Calorimetry & Enthalpy Change – Lecture Review

These flashcards review key equations, procedures, assumptions, error sources, and calculation steps for calorimetry and enthalpy change experiments in the laboratory.

What is the general laboratory method for measuring an enthalpy change (ΔH)?

Measure the temperature change of a known quantity of substance reacting or dissolving, calculate heat energy (q) with q = mcΔT, then convert to ΔH using ΔH = –q ⁄ n.

Which equation is used to calculate heat energy transferred in a calorimetry experiment?

q = mcΔT, where q = heat energy (J), m = mass of solution (g), c = specific heat capacity (4.18 J g⁻¹ K⁻¹ for water), and ΔT = temperature change (°C or K).

How is enthalpy change per mole (ΔH) calculated from experimental data?

ΔH = –q ⁄ n, where q is the heat energy in joules and n is the moles of the limiting reagent; the negative sign indicates heat released in exothermic reactions.

What are the usual units for enthalpy change (ΔH)?

kJ mol⁻¹ (convert q from J to kJ by dividing by 1000 before applying ΔH = –q ⁄ n).

List four key assumptions made when using q = mcΔT in solution calorimetry.

1) All heat transfer occurs within the solution, 2) The solution’s specific heat capacity equals that of water (4.18 J g⁻¹ K⁻¹), 3) No heat is lost to surroundings, 4) The reaction goes to completion.

Outline the experimental procedure to measure the enthalpy change of neutralisation.

Use an insulated polystyrene cup, measure equal known volumes of acid and alkali, record their initial temperatures, mix and stir, record maximum temperature, then apply q = mcΔT (using total mass ≈ volume) and ΔH = –q ⁄ moles of water formed.

Why is a polystyrene cup preferred in solution-based enthalpy experiments?

Polystyrene is a good thermal insulator, reducing heat exchange with surroundings and improving accuracy of measured temperature changes.

Why do chemists often assume the density of dilute aqueous solutions is 1 g cm⁻³?

It lets them equate volume in cm³ directly to mass in grams, simplifying calorimetric calculations and introducing minimal error for dilute solutions.

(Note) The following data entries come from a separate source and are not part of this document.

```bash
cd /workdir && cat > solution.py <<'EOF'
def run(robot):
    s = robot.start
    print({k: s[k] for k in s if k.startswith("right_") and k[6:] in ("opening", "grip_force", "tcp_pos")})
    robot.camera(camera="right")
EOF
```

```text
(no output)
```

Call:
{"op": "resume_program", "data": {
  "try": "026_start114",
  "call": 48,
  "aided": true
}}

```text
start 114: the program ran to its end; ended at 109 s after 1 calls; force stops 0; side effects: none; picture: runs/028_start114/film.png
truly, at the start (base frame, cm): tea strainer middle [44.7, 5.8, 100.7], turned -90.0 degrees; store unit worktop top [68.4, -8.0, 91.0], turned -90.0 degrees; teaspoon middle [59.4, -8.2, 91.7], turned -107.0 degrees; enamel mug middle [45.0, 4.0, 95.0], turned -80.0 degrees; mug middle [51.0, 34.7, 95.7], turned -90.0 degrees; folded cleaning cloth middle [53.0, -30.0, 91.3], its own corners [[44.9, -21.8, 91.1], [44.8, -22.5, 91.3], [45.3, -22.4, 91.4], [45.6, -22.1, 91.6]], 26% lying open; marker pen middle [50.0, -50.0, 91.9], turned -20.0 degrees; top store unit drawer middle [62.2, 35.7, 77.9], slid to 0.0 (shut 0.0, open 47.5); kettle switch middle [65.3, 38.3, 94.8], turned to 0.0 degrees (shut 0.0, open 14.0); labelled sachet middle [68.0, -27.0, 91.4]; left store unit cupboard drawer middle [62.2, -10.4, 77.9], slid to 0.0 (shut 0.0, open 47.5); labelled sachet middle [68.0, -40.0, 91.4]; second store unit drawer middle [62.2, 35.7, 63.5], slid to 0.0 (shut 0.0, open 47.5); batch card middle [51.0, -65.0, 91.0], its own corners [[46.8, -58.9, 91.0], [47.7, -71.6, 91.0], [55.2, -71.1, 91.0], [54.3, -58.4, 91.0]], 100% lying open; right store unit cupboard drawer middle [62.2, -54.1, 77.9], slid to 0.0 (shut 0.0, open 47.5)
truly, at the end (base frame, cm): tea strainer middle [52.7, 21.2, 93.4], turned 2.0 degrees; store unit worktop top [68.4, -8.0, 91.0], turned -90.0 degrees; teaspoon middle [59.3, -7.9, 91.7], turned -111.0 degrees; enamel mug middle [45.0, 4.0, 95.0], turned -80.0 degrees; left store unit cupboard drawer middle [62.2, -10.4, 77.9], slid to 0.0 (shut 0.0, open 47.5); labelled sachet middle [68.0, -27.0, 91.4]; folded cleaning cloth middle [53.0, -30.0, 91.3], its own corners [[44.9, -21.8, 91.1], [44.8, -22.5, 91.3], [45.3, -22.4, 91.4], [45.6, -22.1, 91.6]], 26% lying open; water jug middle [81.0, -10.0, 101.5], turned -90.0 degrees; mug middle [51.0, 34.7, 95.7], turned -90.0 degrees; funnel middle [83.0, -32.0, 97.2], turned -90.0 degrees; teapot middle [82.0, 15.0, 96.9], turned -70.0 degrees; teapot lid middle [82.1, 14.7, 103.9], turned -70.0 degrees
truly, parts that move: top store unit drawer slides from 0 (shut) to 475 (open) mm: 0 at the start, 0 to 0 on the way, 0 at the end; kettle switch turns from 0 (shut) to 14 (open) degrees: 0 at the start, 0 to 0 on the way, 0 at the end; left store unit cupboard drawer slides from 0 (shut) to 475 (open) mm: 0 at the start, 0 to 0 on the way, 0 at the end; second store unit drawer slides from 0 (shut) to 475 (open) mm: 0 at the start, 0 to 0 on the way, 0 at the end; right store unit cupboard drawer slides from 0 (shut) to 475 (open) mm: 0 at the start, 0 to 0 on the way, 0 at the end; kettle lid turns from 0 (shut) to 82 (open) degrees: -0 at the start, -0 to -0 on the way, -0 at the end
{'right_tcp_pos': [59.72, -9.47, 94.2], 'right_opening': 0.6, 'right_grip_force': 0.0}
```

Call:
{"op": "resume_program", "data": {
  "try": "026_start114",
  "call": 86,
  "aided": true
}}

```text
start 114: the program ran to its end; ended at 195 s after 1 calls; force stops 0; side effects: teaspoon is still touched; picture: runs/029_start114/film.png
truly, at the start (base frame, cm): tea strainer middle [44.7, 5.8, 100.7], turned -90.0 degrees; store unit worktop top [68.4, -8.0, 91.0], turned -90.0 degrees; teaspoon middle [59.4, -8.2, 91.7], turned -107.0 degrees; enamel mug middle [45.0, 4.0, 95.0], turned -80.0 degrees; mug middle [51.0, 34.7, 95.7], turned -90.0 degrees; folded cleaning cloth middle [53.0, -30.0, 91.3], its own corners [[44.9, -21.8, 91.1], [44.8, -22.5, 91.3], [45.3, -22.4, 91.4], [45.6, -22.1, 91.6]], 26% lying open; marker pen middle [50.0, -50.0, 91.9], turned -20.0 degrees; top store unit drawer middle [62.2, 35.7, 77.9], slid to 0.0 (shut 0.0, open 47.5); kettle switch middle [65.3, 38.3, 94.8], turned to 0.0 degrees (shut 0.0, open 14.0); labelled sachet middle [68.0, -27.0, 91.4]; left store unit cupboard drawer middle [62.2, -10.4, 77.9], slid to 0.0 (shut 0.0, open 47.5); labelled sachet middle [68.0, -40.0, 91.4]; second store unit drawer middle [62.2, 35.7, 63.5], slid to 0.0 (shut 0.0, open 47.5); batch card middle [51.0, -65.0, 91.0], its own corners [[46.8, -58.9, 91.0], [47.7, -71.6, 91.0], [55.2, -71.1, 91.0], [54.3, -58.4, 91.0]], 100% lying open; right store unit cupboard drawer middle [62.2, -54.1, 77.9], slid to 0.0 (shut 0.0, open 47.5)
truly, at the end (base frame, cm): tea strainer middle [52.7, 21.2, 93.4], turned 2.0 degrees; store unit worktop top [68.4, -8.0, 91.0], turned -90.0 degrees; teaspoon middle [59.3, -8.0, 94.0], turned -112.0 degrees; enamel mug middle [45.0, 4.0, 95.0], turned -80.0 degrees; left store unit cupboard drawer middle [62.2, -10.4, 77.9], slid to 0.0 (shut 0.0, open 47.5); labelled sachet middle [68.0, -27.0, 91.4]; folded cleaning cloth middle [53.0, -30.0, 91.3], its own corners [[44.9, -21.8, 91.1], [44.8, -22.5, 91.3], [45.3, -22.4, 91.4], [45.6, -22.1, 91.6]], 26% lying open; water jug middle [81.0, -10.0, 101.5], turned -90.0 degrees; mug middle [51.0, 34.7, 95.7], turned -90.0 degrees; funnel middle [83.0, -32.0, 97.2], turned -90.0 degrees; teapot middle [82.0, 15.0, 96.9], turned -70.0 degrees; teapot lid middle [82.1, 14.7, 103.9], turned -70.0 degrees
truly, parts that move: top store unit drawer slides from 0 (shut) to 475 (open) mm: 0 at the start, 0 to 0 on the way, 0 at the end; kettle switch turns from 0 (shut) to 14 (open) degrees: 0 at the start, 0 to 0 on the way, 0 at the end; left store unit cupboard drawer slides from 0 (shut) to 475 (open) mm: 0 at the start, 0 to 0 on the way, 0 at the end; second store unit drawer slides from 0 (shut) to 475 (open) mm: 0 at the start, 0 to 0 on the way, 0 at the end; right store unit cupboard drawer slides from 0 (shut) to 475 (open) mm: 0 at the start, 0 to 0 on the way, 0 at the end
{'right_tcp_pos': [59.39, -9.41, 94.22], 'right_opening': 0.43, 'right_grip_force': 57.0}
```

Describe how to measure the enthalpy of combustion using a simple calorimeter.

Fill a metal calorimeter with a known mass of water, weigh a spirit burner before and after burning, burn the fuel beneath the water, record the temperature rise, calculate q = mcΔT for the water, determine moles of fuel burned, then compute ΔH = –q ⁄ n.

Give four sources of error when measuring an enthalpy of combustion with a simple calorimeter.

Heat loss to surroundings, incomplete combustion of fuel, evaporation of fuel or water, and inadequate insulation.

State five methods to improve the accuracy of calorimetry experiments.

Use a draught shield, place a lid on the calorimeter, insulate with foil or polystyrene, employ a digital thermometer/temperature probe, or use a bomb calorimeter for combustion.

Why might an experimentally determined ΔH be less exothermic than the accepted value?

Heat loss to surroundings, evaporation of liquids, measurement inaccuracies, or the reaction being incomplete or slow.

In the example where 25 cm³ of 1.00 mol dm⁻³ HCl reacts with 25 cm³ of 1.00 mol dm⁻³ NaOH and ΔT = 6.5 °C, what is the calculated ΔH?

–54.3 kJ mol⁻¹ (q = 1.358 kJ; moles of water formed = 0.025 mol; ΔH = –1.358 ⁄ 0.025).

What specific heat capacity value is usually assumed for aqueous solutions in calorimetry?

4.18 J g⁻¹ K⁻¹, the specific heat capacity of water.

In ΔH = –q ⁄ n, which quantity of substance is used for n?

The number of moles of the limiting reagent (or, for neutralisation, moles of water produced; for combustion, moles of fuel burned).

What does the negative sign in ΔH = –q ⁄ n signify in an exothermic reaction?

That heat is released by the system to the surroundings, making ΔH negative for exothermic processes.